Father of British man, 26, killed by Hamas pays tribute at his funeral
Grieving father of ‘hero’ British man, 26, killed during Hamas festival massacre tells 1,000 mourners at his funeral his family’s tears ‘burn our souls to the very core’
The father of a 26-year-old Briton killed during the Hamas attack on a music festival today paid tribute to his ‘hero’ son and said the family’s tears for him ‘burn our souls to the very core’.
Jake Marlowe was working as a security guard at the weekend-long outdoor music event in southern Israel when the site was surrounded by heavily armed terrorists more than ten days ago.
The assailants went on to murder at least 260 people.

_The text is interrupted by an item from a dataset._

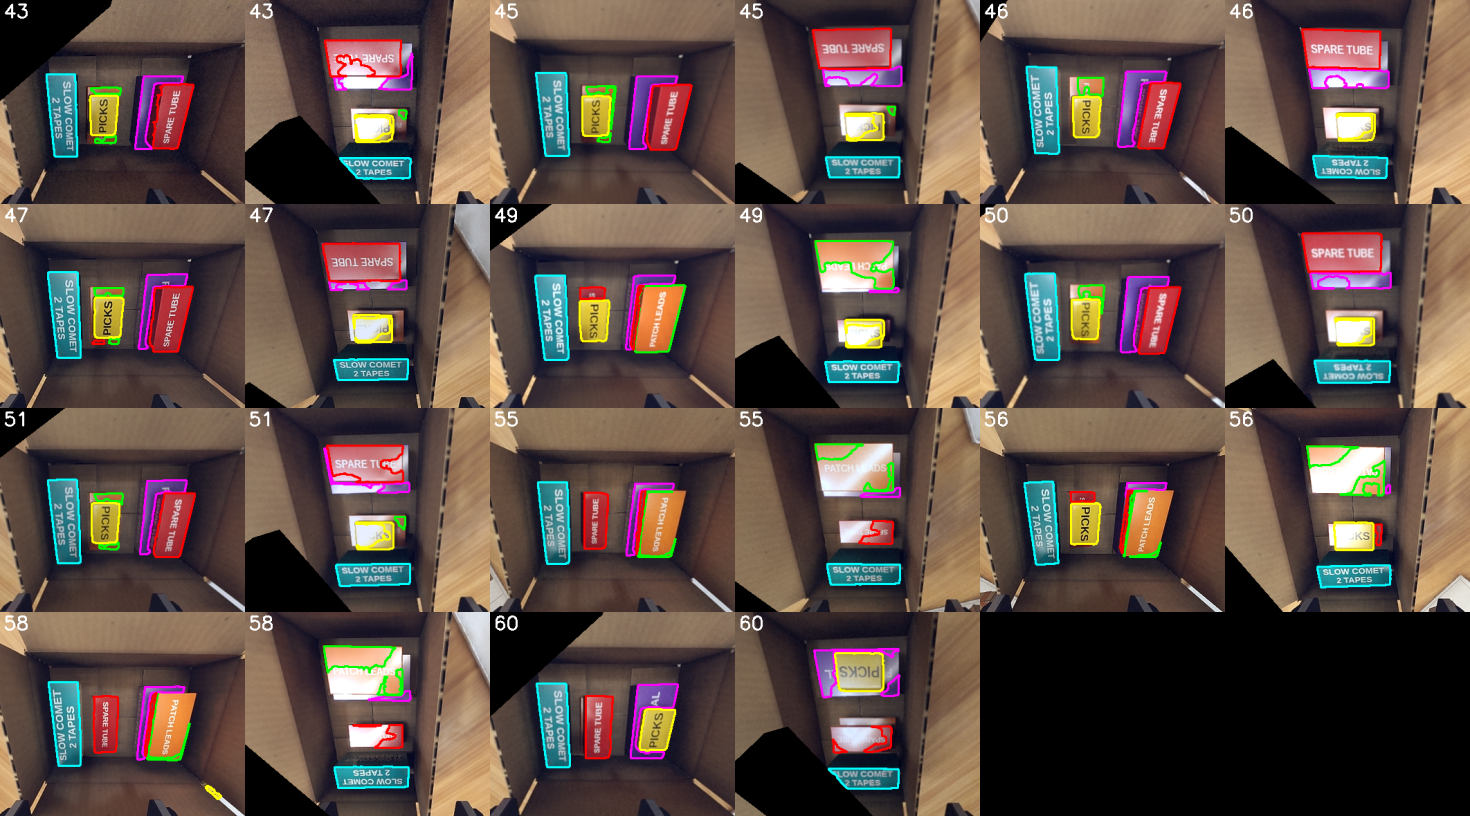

The last anyone heard from Jake was when he texted his mother, Lisa, to tell her rockets were flying overhead at the Nova festival before later messaging friends to say he was still trying to get people to safety.
His heartbroken parents, who live in Potters Bar in Hertfordshire, confirmed his death in a Facebook post last week on Wednesday.
As many as 1,000 mourners attended Jake’s funeral in person and online today which took place in Enfield and had security and police stationed outside.
Grieving family and friends gathered around Jake’s coffin, which rested on a raised trolley and was draped in the Israeli flag.
Speaking at the Jewish funeral, Jake’s father, Michael, said: ‘How can we come to terms that we will never see our baby boy again?
The father of 26-year-old Jake Marlowe, a Briton killed during the Hamas attack on a music festival paid tribute to his ‘hero’ son and said the family’s tears for him ‘burn our souls to the very core’
As many as 1,000 mourners attended Jake’s funeral in person and online today which took place in Enfield and had security and police stationed outside
‘Over my lifetime I have cried many times…I cried tears of joy when Lisa got pregnant first with Jake, then with Natasha…these tears for Jake are altogether different, they burn our eyes…and they burn our souls to the very core.
‘They leave us utterly distraught and totally desolate.
‘How can we as parents be here today to bury our son Jake at such a young age?
‘This was not in the book of dreams, those chapters are made up of fun, laughter, happiness, joy, success and good times.’ He paid tribute to his ‘charismatic’ ‘loving’ and ‘fiercely loyal’ son, who was an Arsenal fan and a talented metal musician who had toured the world with his band before training as a carpenter and moving to Israel two years ago.
Jake was also a ‘protective’ big brother to his sister, Natasha, who is autistic, and would ‘take her calls night and day’, Mr Marlowe said.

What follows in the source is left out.